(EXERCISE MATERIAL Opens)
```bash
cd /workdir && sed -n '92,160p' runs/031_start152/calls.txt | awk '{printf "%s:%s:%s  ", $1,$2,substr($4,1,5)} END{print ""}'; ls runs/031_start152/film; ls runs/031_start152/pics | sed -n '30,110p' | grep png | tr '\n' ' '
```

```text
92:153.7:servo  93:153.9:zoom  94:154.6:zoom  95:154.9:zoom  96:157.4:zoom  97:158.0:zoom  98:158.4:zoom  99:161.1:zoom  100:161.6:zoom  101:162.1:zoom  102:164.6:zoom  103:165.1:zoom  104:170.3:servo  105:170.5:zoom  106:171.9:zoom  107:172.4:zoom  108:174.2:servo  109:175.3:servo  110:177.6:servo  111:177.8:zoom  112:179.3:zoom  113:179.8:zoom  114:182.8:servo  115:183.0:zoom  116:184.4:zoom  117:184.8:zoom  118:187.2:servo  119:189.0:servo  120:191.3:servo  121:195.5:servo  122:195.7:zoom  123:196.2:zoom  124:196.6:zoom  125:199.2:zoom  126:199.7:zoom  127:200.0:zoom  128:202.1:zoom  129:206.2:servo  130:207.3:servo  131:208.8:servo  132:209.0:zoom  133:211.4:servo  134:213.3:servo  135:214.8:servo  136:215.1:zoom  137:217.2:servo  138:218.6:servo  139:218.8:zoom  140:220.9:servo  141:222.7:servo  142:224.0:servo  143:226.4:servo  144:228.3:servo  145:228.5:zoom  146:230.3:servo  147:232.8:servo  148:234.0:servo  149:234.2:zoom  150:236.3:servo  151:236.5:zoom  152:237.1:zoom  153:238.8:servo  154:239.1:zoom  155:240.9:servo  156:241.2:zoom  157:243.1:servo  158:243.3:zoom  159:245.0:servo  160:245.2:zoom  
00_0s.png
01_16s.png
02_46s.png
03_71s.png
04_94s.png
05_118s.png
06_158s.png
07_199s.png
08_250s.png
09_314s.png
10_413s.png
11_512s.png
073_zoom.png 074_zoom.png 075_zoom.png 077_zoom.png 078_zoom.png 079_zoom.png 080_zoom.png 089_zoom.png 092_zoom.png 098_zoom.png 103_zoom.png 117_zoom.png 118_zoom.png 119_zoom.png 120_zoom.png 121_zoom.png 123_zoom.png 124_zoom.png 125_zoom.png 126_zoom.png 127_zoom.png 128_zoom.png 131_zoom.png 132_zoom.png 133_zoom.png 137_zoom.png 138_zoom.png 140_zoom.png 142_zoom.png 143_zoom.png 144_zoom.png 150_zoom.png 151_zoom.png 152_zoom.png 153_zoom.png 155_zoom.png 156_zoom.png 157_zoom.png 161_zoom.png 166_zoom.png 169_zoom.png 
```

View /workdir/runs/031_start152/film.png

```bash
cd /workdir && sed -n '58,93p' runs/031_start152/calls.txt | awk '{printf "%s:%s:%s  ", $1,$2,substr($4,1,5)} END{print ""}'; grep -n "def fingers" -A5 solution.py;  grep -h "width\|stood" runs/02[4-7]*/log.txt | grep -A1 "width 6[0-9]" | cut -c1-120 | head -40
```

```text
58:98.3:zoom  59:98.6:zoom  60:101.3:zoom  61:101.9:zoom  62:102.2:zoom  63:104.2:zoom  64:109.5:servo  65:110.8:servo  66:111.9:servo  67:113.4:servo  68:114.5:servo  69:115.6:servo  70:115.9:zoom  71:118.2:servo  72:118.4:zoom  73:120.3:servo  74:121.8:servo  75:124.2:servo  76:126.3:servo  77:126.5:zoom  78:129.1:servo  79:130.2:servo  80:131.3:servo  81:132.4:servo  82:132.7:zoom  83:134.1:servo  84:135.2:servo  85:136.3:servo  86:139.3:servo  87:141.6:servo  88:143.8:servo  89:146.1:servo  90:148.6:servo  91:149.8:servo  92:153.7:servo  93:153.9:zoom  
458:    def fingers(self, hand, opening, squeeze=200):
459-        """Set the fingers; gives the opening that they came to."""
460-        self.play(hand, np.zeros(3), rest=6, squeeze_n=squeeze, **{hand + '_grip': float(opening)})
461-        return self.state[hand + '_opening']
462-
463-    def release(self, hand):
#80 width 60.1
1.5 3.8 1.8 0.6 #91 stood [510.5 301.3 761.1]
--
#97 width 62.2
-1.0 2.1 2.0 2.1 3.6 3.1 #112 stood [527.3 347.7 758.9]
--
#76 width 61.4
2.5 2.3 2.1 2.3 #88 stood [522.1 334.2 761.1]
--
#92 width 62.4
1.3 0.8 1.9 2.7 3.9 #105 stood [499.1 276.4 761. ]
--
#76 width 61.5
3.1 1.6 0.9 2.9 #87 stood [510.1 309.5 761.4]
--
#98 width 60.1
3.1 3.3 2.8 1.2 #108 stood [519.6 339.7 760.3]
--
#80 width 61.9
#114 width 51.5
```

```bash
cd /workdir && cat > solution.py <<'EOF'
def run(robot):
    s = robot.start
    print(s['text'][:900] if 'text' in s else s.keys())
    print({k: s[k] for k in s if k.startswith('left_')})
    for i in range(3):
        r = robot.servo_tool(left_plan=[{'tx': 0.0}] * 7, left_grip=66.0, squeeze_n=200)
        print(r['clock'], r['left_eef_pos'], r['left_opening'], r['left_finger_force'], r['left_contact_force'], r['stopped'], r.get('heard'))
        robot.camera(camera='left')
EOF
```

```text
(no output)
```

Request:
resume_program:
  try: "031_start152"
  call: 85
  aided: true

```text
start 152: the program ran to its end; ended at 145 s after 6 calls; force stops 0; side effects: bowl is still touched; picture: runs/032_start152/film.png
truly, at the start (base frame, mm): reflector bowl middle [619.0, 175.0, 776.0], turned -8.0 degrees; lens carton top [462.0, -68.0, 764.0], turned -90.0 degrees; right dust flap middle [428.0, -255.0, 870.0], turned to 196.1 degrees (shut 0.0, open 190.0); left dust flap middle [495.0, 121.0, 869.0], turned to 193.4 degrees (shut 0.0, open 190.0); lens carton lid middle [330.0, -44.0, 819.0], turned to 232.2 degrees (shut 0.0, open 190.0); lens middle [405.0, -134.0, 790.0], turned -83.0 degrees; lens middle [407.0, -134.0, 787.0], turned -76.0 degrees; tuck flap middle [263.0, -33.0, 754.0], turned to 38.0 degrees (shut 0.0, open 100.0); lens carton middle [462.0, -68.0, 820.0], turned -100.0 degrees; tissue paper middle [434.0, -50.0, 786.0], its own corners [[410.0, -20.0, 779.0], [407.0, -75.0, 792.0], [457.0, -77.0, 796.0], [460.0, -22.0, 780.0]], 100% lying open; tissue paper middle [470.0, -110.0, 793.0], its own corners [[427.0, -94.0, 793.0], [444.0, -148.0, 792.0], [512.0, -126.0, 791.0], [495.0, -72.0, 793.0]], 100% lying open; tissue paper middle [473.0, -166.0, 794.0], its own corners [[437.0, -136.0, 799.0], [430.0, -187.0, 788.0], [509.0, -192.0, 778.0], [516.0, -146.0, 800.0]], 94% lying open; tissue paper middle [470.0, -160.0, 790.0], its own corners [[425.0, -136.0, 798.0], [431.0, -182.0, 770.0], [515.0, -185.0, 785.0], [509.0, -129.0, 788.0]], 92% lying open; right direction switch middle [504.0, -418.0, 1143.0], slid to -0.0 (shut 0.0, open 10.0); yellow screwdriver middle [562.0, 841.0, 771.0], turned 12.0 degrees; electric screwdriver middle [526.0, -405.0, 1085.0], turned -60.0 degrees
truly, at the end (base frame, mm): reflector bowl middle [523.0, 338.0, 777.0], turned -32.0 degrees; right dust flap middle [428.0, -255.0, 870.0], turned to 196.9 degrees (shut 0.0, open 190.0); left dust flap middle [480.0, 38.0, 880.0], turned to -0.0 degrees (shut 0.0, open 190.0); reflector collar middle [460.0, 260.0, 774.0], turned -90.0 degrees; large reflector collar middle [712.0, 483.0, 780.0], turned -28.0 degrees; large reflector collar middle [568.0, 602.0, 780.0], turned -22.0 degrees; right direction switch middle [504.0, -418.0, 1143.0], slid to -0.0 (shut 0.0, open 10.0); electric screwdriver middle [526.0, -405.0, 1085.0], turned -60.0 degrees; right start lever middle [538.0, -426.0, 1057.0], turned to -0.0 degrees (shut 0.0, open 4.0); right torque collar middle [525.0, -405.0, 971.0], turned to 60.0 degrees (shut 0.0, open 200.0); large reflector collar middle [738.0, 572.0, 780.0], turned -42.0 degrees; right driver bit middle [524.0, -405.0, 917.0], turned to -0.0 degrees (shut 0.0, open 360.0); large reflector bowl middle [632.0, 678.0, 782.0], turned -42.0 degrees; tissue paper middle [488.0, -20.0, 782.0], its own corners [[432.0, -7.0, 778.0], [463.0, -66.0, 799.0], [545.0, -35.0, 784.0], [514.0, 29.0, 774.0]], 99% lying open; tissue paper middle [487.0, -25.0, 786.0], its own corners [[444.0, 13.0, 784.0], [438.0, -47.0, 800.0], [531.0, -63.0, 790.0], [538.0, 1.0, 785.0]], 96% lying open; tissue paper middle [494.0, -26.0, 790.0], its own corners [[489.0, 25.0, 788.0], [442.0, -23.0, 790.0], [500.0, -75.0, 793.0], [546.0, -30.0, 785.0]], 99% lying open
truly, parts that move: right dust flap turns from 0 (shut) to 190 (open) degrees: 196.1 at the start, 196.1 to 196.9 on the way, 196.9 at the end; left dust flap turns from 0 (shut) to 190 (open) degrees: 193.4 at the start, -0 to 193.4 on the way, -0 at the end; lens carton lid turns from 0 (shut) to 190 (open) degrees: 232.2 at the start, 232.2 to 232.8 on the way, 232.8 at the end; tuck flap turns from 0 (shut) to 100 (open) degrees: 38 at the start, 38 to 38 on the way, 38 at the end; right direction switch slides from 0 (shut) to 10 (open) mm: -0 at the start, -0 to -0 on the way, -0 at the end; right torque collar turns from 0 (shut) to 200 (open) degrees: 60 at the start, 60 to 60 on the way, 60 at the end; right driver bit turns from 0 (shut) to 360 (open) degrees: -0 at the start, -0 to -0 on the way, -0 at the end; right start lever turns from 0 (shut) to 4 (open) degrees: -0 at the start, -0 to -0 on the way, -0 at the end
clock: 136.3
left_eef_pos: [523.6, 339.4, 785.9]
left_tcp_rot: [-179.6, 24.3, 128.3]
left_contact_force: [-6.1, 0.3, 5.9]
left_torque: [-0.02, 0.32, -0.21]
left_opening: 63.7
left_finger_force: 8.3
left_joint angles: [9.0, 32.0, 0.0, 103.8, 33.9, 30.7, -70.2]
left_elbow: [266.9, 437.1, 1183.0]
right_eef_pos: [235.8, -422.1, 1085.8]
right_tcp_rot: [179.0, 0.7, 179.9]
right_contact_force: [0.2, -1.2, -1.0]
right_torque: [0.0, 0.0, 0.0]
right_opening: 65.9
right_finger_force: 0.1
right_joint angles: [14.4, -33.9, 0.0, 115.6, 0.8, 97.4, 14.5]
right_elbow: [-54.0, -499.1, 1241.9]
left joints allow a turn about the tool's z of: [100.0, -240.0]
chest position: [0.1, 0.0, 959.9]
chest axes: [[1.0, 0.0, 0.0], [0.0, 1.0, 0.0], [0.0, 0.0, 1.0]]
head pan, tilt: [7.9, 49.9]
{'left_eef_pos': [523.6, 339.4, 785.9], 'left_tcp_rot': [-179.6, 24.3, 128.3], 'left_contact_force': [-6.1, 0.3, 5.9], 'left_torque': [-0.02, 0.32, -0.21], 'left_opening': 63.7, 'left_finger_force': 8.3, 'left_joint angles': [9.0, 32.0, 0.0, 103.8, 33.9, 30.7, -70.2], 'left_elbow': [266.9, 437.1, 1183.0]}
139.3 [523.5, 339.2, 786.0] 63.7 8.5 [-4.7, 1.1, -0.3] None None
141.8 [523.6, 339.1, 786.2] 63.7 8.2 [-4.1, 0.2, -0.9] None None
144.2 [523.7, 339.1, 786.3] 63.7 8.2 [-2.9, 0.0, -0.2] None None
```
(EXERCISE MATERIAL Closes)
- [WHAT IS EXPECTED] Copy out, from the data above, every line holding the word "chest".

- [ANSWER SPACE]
chest position: [0.1, 0.0, 959.9]
chest axes: [[1.0, 0.0, 0.0], [0.0, 1.0, 0.0], [0.0, 0.0, 1.0]]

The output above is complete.